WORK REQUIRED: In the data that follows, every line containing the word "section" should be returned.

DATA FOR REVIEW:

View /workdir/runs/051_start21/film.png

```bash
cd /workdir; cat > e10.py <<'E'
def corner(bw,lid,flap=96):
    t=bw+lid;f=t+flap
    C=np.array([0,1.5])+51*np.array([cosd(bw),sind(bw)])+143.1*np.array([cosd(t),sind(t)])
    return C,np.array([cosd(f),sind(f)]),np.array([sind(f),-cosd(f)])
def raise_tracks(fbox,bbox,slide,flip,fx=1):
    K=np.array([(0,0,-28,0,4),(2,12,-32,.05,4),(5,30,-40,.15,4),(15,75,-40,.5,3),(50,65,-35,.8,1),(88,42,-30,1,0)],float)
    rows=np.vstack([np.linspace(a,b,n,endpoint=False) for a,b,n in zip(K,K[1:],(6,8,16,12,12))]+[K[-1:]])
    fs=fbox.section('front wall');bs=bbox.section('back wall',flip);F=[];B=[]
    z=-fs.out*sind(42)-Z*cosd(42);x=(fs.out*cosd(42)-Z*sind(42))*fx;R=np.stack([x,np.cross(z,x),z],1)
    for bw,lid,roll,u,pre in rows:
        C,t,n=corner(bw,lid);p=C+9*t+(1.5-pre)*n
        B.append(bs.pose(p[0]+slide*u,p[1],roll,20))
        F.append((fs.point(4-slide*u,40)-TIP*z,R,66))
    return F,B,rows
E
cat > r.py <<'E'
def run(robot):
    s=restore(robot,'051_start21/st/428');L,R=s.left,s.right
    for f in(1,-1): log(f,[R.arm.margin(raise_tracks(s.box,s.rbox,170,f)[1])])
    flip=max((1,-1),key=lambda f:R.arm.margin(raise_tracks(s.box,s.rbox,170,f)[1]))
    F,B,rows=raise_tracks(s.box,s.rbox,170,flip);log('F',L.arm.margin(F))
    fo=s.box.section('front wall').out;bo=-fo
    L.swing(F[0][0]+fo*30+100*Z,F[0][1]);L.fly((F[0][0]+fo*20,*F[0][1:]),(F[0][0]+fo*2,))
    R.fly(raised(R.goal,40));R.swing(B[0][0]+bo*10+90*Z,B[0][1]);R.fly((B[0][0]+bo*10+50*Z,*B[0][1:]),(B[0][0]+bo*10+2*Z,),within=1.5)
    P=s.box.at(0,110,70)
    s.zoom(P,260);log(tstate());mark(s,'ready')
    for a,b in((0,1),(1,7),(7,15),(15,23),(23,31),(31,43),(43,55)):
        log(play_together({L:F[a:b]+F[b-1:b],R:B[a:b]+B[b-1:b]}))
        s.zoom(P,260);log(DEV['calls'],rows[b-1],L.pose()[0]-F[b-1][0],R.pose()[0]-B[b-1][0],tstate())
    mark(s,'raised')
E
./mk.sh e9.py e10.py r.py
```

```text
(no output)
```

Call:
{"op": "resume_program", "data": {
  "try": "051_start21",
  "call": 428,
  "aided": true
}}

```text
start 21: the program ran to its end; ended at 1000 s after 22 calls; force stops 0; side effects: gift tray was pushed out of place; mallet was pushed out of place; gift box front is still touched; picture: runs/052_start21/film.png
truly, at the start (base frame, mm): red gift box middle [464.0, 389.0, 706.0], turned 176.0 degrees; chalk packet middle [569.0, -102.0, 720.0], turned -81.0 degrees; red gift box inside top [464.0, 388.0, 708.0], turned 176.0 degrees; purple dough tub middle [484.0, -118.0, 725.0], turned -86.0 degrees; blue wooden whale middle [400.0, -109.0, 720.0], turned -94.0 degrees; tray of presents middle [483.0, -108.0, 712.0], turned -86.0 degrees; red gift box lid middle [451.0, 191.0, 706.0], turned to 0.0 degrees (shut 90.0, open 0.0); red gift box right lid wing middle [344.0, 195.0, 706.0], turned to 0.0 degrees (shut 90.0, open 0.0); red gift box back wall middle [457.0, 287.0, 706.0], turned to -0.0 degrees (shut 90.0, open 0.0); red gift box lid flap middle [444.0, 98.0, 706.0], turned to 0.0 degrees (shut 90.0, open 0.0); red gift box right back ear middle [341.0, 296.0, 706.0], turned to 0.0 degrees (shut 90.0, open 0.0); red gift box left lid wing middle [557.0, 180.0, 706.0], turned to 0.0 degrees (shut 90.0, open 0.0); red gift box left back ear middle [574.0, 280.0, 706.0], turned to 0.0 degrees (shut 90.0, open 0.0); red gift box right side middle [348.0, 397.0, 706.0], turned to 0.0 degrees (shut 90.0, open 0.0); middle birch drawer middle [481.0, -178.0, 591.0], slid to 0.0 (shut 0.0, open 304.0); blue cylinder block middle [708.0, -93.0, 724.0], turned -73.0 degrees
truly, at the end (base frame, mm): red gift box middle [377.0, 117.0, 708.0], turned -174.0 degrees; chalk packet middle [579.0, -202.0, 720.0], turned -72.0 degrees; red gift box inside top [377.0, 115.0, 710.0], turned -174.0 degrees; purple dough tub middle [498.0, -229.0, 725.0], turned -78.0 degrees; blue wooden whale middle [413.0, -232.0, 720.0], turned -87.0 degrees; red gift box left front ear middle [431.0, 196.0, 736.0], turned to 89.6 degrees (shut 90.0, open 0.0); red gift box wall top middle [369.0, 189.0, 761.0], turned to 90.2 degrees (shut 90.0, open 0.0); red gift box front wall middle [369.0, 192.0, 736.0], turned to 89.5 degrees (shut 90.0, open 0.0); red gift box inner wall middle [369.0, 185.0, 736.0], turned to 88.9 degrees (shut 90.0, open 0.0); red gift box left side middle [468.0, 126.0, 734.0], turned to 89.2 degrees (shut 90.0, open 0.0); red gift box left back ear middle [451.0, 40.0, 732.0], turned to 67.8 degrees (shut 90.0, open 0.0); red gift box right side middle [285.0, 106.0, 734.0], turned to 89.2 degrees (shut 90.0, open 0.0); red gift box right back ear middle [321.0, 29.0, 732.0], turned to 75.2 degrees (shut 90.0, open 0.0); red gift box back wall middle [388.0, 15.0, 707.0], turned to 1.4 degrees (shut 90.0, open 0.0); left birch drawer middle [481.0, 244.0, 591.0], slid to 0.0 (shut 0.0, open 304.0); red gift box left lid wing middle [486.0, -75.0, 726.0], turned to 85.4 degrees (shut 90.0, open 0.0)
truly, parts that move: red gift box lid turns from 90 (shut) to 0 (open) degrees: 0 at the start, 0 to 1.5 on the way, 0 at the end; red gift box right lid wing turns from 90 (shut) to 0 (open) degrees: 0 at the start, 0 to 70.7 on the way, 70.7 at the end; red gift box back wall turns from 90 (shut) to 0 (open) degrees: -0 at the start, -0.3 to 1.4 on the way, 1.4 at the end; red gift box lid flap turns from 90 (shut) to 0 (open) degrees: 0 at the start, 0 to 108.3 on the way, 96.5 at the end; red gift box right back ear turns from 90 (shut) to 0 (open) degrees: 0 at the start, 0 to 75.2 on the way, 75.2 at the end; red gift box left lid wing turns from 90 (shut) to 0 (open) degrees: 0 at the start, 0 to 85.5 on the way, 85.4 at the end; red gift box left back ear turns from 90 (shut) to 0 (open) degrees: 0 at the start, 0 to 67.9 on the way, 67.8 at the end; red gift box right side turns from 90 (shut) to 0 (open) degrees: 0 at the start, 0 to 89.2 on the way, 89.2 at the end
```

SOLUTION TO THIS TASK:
    fs=fbox.section('front wall');bs=bbox.section('back wall',flip);F=[];B=[]
    fo=s.box.section('front wall').out;bo=-fo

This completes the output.